On Mon, Feb 07, 2005 at 07:16:49PM -0000, Tony Sidaway wrote:
Fred Bauder said:
We could have two recent changes, one that has everything, another that has pages of interest, a sort of watchlist for everyone that had all pages that were embroiled in controversy listed.
That's easy enough to do. I think there is already a page for listing controversial articles. Suppose it's called [[Wikipedia:Foo]], a link to get recent changes related to articles listed on this page would be something like: http://en.wikipedia.org/wiki/Special:Recentchangeslinked/Wikipedia:Foo
Just pop that on your user page and click it when you want to watch recent changes to controversial articles.
The problem here is that it depends on someone listing the article as a controversial article on some other page. Presently, I suspect there are a lot more edit wars than ever get listed on WP:RFC or any other repository for problems. Moreover, I think we might not even know where many of those problems are, because waiting for people to report them publicly is no guarantee they ever get reported.

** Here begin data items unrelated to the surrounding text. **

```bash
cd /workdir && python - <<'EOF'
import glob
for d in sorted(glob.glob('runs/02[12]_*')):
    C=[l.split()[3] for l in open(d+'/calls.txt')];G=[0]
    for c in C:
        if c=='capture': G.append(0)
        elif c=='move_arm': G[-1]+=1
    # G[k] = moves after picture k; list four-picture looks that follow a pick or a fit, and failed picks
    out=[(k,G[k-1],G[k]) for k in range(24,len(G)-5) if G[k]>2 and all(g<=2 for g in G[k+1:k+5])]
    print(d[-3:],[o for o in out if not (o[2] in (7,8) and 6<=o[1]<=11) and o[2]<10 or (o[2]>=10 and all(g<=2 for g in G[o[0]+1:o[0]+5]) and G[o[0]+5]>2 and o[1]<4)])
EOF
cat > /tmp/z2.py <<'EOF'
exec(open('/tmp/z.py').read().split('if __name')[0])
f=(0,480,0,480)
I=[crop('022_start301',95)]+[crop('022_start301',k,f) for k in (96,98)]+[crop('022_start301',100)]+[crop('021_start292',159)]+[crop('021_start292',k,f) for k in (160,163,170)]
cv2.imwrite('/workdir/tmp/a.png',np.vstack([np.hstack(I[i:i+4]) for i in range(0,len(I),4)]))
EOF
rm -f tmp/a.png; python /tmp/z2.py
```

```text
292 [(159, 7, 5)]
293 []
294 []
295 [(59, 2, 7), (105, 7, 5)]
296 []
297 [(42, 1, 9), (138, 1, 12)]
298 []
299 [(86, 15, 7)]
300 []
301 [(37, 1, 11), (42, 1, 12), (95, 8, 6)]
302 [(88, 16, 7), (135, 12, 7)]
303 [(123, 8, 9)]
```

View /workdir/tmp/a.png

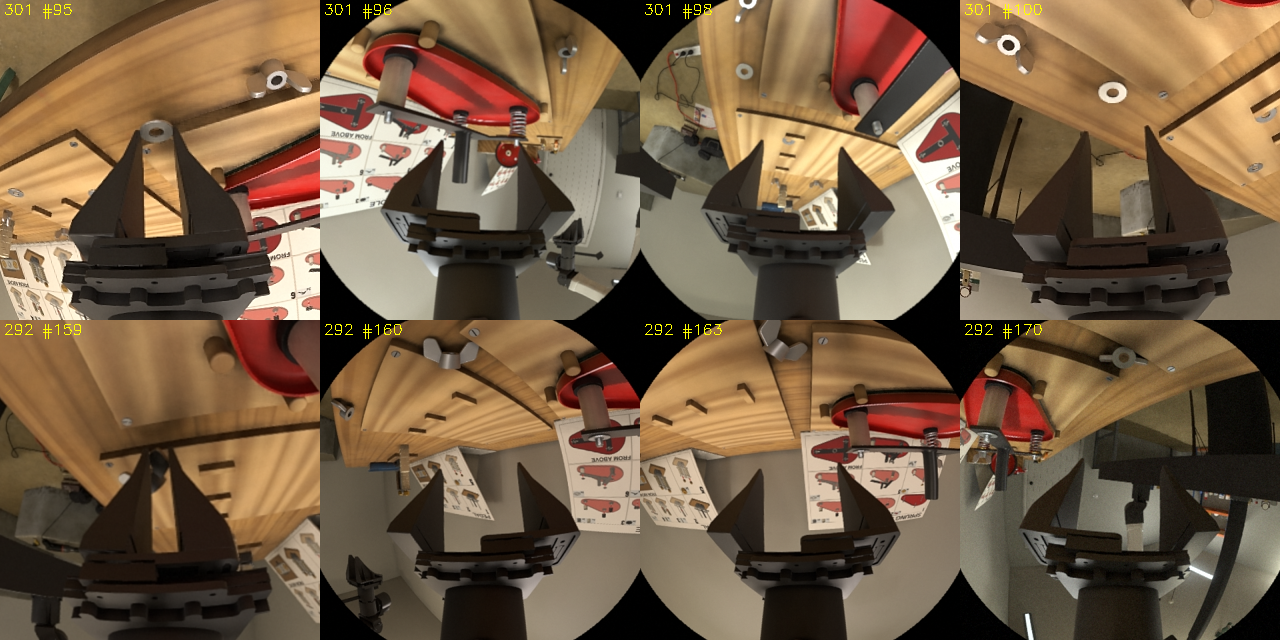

Telling people to figure out for themselves when a dispute has become a problem, and to go list it on some "Controversial Articles" list, is already problematic. It's instruction creep. It doesn't help the new contributor who's gotten in over his/her head and doesn't know about all the N different ways to ask for help. And it doesn't help when the two (or more) parties to a dispute don't realize that their little disagreement has crossed the line into being destructive for Wikipedia.
We've already got mediation, RfC, peer review, and so on. We definitely don't need another way for editors who -know- there's a problem, and -know- how to ask for help, to do so. (We might need fewer.) What I'm thinking of is to pick up on problems -before- the editors involved realize that they're in a bad spot. Repeated reverts are a danger sign that should be *automatically* detectable.
Heck, we've had revert wars over whether or not an article should have an {{npov}} tag on it -- a tag that basically says "we're having a disagreement, come see the talk page". That should be a sign right there that expecting people to notice on their own when their own behavior is part of a problem in need of others' attention is not a complete solution.